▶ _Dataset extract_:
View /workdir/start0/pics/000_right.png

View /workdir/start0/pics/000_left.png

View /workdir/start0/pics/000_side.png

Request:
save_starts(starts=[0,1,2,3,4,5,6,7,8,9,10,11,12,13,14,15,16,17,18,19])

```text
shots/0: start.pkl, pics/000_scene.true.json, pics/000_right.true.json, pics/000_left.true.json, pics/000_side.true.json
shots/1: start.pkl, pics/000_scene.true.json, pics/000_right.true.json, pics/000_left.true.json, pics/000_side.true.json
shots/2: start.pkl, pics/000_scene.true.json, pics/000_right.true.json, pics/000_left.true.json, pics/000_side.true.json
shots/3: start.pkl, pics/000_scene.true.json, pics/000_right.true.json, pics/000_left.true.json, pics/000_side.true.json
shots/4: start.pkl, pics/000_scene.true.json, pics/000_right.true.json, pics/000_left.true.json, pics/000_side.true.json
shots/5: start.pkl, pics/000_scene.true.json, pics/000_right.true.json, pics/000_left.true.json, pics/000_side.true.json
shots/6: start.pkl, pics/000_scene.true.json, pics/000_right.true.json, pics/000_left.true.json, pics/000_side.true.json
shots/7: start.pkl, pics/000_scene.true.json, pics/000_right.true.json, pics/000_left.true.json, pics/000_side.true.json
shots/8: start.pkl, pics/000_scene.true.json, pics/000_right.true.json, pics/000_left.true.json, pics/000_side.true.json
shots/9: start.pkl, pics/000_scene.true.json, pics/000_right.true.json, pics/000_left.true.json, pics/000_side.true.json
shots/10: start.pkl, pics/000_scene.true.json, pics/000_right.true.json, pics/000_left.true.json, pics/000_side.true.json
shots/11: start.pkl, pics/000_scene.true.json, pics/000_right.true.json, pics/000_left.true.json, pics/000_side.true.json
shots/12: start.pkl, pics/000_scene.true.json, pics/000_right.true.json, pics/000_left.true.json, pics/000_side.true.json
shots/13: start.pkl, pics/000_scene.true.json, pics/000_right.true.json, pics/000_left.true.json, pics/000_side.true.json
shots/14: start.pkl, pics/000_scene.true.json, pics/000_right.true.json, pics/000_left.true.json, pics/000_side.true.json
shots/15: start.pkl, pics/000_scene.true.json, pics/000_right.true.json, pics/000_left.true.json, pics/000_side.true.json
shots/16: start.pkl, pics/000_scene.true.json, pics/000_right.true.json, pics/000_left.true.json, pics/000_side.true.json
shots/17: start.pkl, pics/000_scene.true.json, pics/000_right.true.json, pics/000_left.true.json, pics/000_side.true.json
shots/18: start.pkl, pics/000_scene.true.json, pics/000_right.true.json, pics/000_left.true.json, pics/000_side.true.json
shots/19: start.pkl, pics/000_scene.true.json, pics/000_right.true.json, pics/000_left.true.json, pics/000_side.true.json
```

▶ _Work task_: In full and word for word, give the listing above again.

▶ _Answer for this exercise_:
View /workdir/start0/pics/000_right.png

View /workdir/start0/pics/000_left.png

View /workdir/start0/pics/000_side.png

Request:
save_starts(starts=[0,1,2,3,4,5,6,7,8,9,10,11,12,13,14,15,16,17,18,19])

```text
shots/0: start.pkl, pics/000_scene.true.json, pics/000_right.true.json, pics/000_left.true.json, pics/000_side.true.json
shots/1: start.pkl, pics/000_scene.true.json, pics/000_right.true.json, pics/000_left.true.json, pics/000_side.true.json
shots/2: start.pkl, pics/000_scene.true.json, pics/000_right.true.json, pics/000_left.true.json, pics/000_side.true.json
shots/3: start.pkl, pics/000_scene.true.json, pics/000_right.true.json, pics/000_left.true.json, pics/000_side.true.json
shots/4: start.pkl, pics/000_scene.true.json, pics/000_right.true.json, pics/000_left.true.json, pics/000_side.true.json
shots/5: start.pkl, pics/000_scene.true.json, pics/000_right.true.json, pics/000_left.true.json, pics/000_side.true.json
shots/6: start.pkl, pics/000_scene.true.json, pics/000_right.true.json, pics/000_left.true.json, pics/000_side.true.json
shots/7: start.pkl, pics/000_scene.true.json, pics/000_right.true.json, pics/000_left.true.json, pics/000_side.true.json
shots/8: start.pkl, pics/000_scene.true.json, pics/000_right.true.json, pics/000_left.true.json, pics/000_side.true.json
shots/9: start.pkl, pics/000_scene.true.json, pics/000_right.true.json, pics/000_left.true.json, pics/000_side.true.json
shots/10: start.pkl, pics/000_scene.true.json, pics/000_right.true.json, pics/000_left.true.json, pics/000_side.true.json
shots/11: start.pkl, pics/000_scene.true.json, pics/000_right.true.json, pics/000_left.true.json, pics/000_side.true.json
shots/12: start.pkl, pics/000_scene.true.json, pics/000_right.true.json, pics/000_left.true.json, pics/000_side.true.json
shots/13: start.pkl, pics/000_scene.true.json, pics/000_right.true.json, pics/000_left.true.json, pics/000_side.true.json
shots/14: start.pkl, pics/000_scene.true.json, pics/000_right.true.json, pics/000_left.true.json, pics/000_side.true.json
shots/15: start.pkl, pics/000_scene.true.json, pics/000_right.true.json, pics/000_left.true.json, pics/000_side.true.json
shots/16: start.pkl, pics/000_scene.true.json, pics/000_right.true.json, pics/000_left.true.json, pics/000_side.true.json
shots/17: start.pkl, pics/000_scene.true.json, pics/000_right.true.json, pics/000_left.true.json, pics/000_side.true.json
shots/18: start.pkl, pics/000_scene.true.json, pics/000_right.true.json, pics/000_left.true.json, pics/000_side.true.json
shots/19: start.pkl, pics/000_scene.true.json, pics/000_right.true.json, pics/000_left.true.json, pics/000_side.true.json
```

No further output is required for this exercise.